Turkey, India reduce, China increases, and it's a dramatic effect to ton miles for that trade, which will, we already see that it stretches the shadow fleet. The shadow fleet, the positions being up in the north are diminished. The rates in that market are rumored to have increased substantially. As we go into the winter, I do expect that there will be more purchase inquiries for older tonnage to slot into that fleet and service that trade.
Speaker 2
Thanks, Oskar. This one is more on the product side, but Europe is set to crack down on its imports of refined Russian crude, which was previously allowed. To what extent do you believe that's enforceable? Do you envision any impact on the overall market?
Speaker 6
The imports of Indian and Turkish products, it's a sizable % of the European clean product consumption, but it's nowhere near the majority.
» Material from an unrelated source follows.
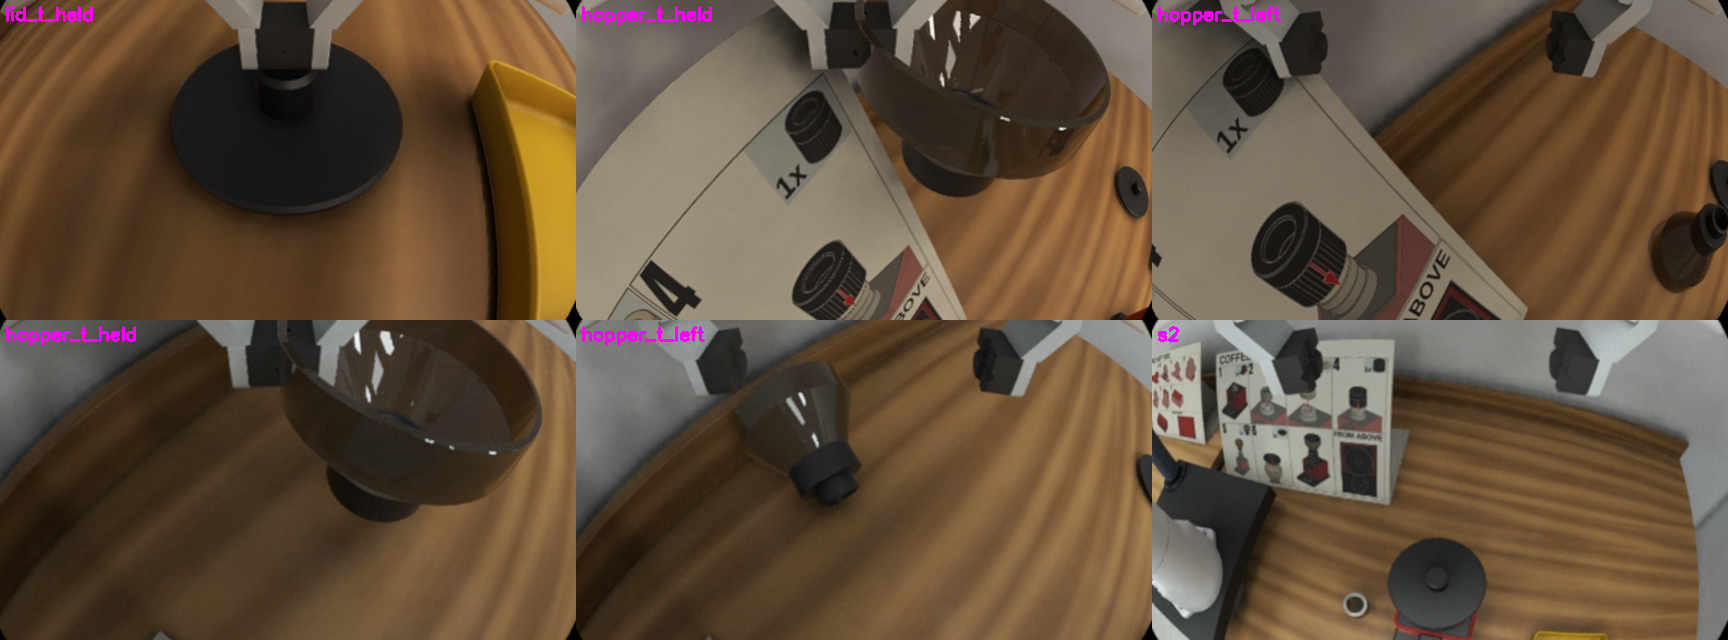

It's a relatively small %. I do think that trade flows will adjust, but it is complicated. I don't understand the workings of a refinery very well, but I assume that they have multiple storage tanks. I assume that they blend different types of crudes to produce the optimum output of different clean products. Part of that could be Russian crudes. Issuing certificates for some crudes, that some products that do or don't have Russian crude inside, is messy, and it's definitely nothing that's occurred in the industry so far. We'll have to see how that's dealt with in the future. It'll definitely be interesting to see it.
Speaker 2
Definitely. Only time will tell. That's all for me. Thank you for taking my questions, and congratulations for the quarter.
Speaker 6
Thank you. Hopefully, next quarter we're able to do the same.
Speaker 5
This concludes our Q&A. I'll now hand back to Iraklis Sbarounis for any final remarks.
Speaker 3
Yes. Thanks to everyone for dialing in and participating. It's been a long call for the middle of the summer. We look forward to touching base again in November. Thank you very much. Bye-bye.
Speaker 5
Ladies and gentlemen, today's call is now concluded. We'd like to thank you for your participation. You may now disconnect your line.